Marie: "Hic!" (The Danish sugar press NEVER makes fun of Mary. This is a real sign of affection for Marie that they can underscore her fearlessness in the face of caloric & alcoholic beverages! Nice roundabout way of sticking it to Mary 'I'll Just Have Water Please' Boganson.)
How delightful! Marie and Joachim will be travelling with the older boys to Greenland on a nice bonding trip that will see them enjoying dog sledding among other things. This trip will be a wonderful way to start teaching the boys about Denmark's responsibilities toward this wonderful but struggling nation as well as starting to talk to them about their poor uncle's legacy on the 2000 Sirius expedition and how after achieving a peak of masculinity there in Greenland, he subsequently left it all as a stain on the rough sheets of the share-house bed of one Miss Mary 'Succubus' Donaldson during the Olympics a few months later. "And that's why Unca Fweddie is always so tired and sad, boys." As an illustration of more mingling between the current Danish Crown Prince's court and the future Crown Princely family, aka Schackenborg, the wife of Fred's tennis partner friend and Izzy's godfather will be joining the young family.
Daisy just loves a good dictator! In an unbelievably tone deaf move, the Danish government sent their highest ranking ambassador, The Daisinator, and her husband on a state visit to the island nation of Bahrain, in the Persian Gulf, just one week before the king ordered his people killed as they protested in the streets for democracy. Hey, Danes! Would you, too, like to enjoy this medicine some call democracy? Here's what it will mean for you: a free press that doesn't force bile down your throats while dressing it in pink sugar and swearing that it is the greatest and most loving and supportive crown princess to Frederik you've ever had even though it's pretty obvious that your crown prince is desintegrating exponentially as the years - and the babies - add up. Never mind, says, BB! We'll just call the visit "An Oasis of Love" and pretend that they just caught the reigning couple on a walk in the park.

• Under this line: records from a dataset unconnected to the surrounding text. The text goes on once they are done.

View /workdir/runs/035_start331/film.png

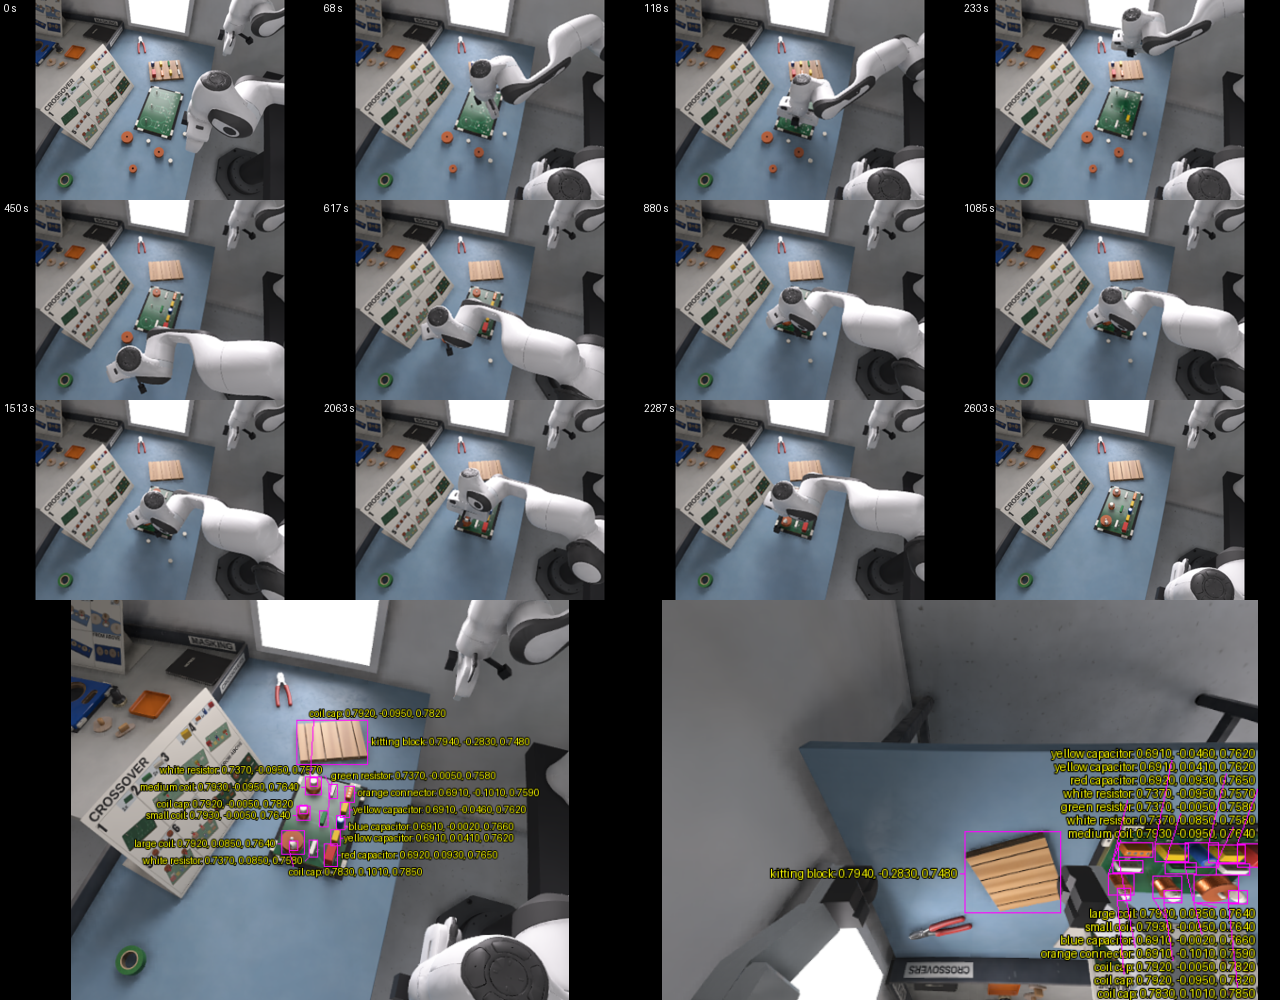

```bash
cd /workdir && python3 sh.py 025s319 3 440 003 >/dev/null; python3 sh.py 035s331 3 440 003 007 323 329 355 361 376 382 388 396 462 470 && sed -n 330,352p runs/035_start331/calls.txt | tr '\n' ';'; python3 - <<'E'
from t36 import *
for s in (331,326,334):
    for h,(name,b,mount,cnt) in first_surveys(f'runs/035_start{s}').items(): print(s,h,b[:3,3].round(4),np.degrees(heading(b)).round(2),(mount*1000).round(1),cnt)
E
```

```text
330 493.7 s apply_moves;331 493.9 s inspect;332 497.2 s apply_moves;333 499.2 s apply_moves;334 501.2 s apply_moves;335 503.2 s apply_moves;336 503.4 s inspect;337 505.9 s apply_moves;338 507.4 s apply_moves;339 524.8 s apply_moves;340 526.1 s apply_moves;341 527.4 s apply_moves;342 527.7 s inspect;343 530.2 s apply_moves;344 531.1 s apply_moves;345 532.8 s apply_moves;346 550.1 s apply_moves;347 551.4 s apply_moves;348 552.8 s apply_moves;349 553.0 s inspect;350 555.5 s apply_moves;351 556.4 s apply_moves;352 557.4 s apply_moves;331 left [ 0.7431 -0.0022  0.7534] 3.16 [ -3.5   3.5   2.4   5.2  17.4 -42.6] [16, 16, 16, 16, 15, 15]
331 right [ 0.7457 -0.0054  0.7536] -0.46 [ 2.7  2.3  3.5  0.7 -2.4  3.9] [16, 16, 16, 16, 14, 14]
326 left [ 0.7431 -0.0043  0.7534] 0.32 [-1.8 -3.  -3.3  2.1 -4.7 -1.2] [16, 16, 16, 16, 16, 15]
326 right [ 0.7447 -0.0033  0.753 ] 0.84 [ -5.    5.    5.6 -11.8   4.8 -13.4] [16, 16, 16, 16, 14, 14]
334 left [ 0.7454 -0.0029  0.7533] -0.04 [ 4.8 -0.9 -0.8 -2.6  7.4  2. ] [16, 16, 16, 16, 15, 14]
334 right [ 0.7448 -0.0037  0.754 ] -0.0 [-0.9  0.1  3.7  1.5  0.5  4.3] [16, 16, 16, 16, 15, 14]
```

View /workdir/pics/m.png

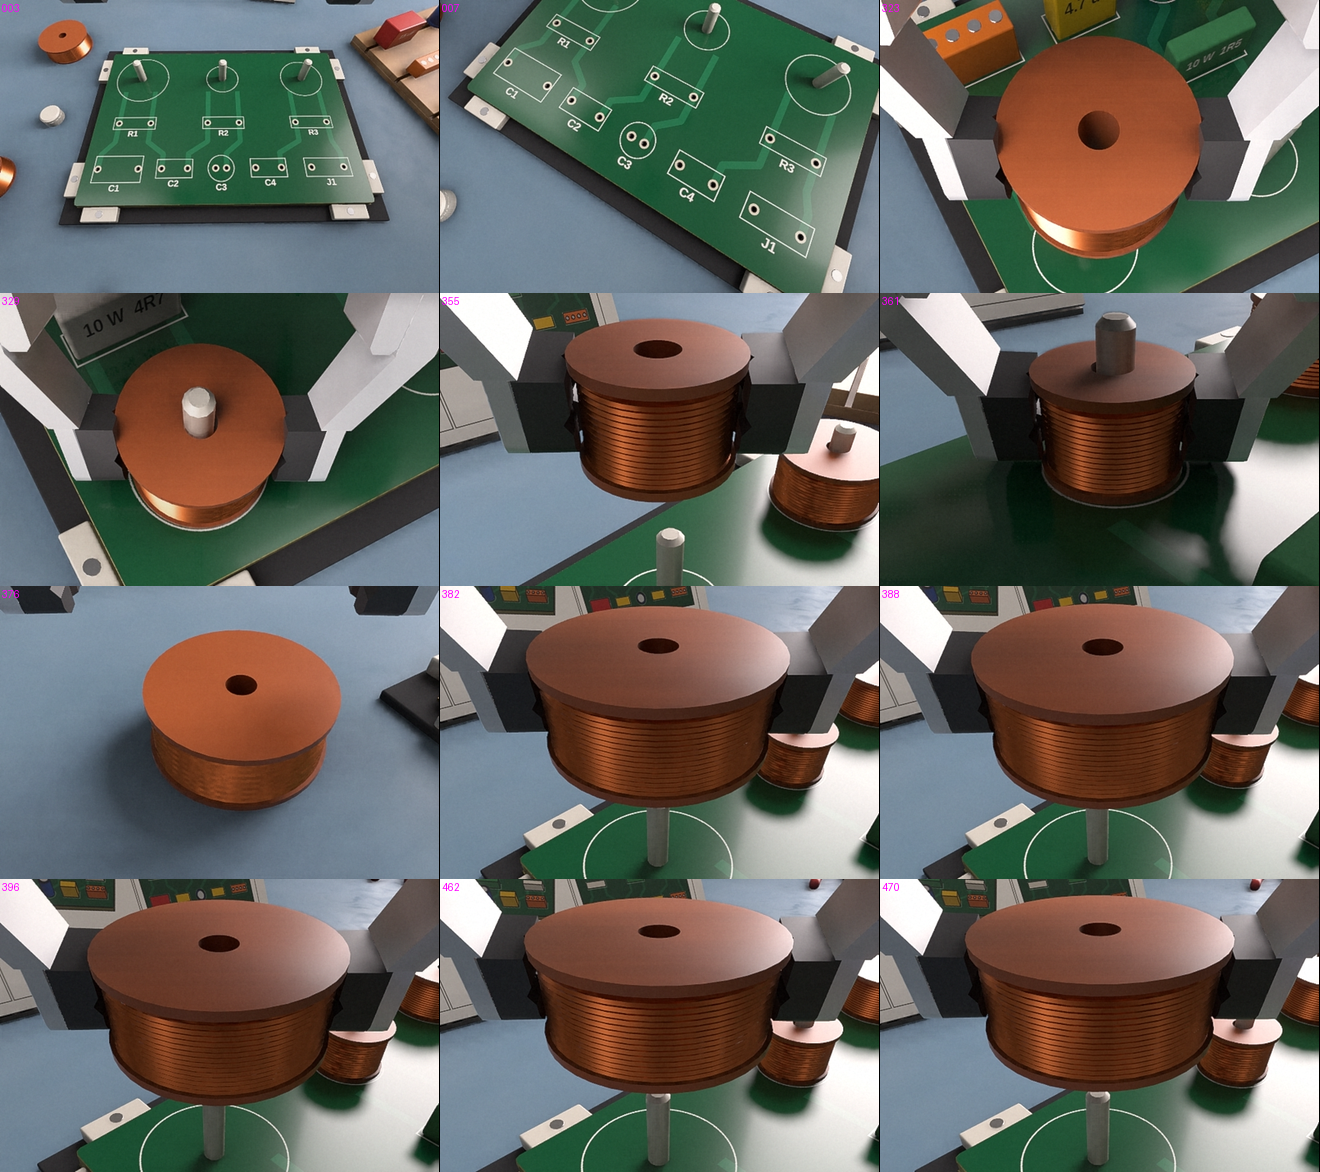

Princess Madeleine is keeping up her romance with NYC financier Chris O'Neill. This seems like a nice rebound relationship. They might even genuinely like each other! That will make it easier to break up whenever the time comes. Although, she'd be hard-pressed to find another man these days who smoke like she does! Chris, in turn, must be given credit for dating the curvaceous Madde after breaking up with skinny lingerie model Maryam Abdullina.